If you're building a two-sided marketplace, you'll spend a lot of time talking about GMV. Investors will ask about it. You'll track it. You'll celebrate milestones around it. But GMV is not revenue, and treating it like revenue is a modeling error that will catch up with you.
What GMV is
Gross Merchandise Value (GMV) is the total dollar value of transactions processed through your marketplace. If 1,000 buyers each spend $100 on your platform in a month, your GMV is $100,000. That's the total economic activity your marketplace facilitated.
Revenue is what you keep. If you charge a 15% take rate on every transaction, your revenue from that same $100,000 in GMV is $15,000. That's the money that actually flows to your business.
Why the distinction matters
GMV is a useful metric for understanding the scale and health of your marketplace. It tells you how much economic activity you're enabling, which is a proxy for the value you're creating for buyers and sellers. High GMV growth is a strong signal that your marketplace is working.
But GMV is not what pays your engineers or your AWS bill. Revenue does. When you're modeling your business — setting hiring plans, calculating runway, projecting profitability — you need to work from revenue, not GMV.
The confusion between the two is common enough that investors will specifically ask about your take rate and how it's trending. A marketplace with $10M in GMV and a 5% take rate has $500,000 in revenue. A marketplace with $2M in GMV and a 25% take rate has $500,000 in revenue too. The unit economics are completely different, even though the revenue is identical.
Take rate mechanics
Your take rate is the percentage of each transaction you keep. Most marketplaces charge either the buyer, the seller, or both. Common structures include a seller-side fee, a buyer-side fee, or a split fee where both sides pay a smaller percentage.
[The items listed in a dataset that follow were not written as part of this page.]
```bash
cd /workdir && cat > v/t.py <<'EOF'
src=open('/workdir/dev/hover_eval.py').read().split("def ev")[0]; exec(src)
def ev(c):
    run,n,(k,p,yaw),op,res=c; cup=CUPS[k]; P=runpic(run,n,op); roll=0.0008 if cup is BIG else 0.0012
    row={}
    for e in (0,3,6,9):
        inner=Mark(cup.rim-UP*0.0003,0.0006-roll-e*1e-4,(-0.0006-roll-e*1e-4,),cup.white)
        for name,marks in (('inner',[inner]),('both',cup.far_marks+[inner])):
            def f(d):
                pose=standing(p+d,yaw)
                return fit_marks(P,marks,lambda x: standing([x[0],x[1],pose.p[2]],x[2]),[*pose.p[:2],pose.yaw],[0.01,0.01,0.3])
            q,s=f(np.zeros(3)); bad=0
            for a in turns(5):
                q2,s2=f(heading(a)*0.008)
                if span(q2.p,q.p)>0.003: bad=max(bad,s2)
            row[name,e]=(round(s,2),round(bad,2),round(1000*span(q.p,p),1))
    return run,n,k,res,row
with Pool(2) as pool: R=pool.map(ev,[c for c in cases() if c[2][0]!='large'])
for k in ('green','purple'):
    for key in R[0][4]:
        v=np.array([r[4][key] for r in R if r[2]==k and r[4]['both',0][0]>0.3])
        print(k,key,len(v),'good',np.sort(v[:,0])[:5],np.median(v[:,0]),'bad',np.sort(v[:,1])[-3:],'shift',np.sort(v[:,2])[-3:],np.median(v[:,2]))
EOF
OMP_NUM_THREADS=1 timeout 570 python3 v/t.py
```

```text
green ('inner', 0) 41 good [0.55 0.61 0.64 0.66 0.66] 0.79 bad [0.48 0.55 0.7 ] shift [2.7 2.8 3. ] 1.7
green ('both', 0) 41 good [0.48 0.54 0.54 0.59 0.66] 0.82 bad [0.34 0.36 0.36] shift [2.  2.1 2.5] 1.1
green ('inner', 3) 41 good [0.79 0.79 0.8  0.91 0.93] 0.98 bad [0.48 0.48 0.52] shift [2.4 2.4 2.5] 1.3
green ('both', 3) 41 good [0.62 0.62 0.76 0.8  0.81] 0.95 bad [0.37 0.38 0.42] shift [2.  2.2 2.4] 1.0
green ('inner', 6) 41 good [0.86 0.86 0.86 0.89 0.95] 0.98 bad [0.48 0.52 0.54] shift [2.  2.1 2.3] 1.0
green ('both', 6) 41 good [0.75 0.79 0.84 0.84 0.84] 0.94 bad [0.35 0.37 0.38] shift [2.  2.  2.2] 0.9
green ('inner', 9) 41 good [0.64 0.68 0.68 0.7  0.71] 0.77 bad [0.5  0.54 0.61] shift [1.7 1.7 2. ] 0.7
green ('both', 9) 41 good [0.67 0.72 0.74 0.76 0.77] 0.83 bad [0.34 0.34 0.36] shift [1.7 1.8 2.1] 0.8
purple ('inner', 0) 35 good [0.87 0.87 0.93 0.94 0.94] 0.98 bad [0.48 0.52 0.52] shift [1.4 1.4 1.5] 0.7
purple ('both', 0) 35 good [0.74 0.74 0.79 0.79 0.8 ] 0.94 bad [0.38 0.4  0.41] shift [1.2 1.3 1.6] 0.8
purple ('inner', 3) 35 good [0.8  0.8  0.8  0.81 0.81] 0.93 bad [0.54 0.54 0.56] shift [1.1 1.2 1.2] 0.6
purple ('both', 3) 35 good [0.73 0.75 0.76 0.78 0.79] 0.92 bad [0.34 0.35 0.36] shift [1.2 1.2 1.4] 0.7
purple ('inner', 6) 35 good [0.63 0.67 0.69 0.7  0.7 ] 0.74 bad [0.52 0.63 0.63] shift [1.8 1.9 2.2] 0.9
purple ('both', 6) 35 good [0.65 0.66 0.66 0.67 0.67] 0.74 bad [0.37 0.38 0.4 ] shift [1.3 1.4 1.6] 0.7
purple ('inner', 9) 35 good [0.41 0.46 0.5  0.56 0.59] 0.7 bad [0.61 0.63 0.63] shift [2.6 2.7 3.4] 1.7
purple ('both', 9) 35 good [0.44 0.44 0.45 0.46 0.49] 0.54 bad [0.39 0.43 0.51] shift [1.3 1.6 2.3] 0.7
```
Your take rate is one of the most important levers in your business model. Too high and sellers will find alternatives. Too low and you'll struggle to reach profitability. Most mature marketplaces operate in the 10–30% range, though this varies significantly by category.
Modeling it correctly
In Horizon's Marketplace model, you set your take rate as a percentage and the model applies it to your GMV projections to calculate revenue automatically. This means your income statement, burn rate, and profitability projections all flow from realistic revenue numbers — not inflated GMV figures.
When you're presenting to investors, know both numbers cold. GMV shows traction. Revenue shows business model viability. You need both to tell a complete story.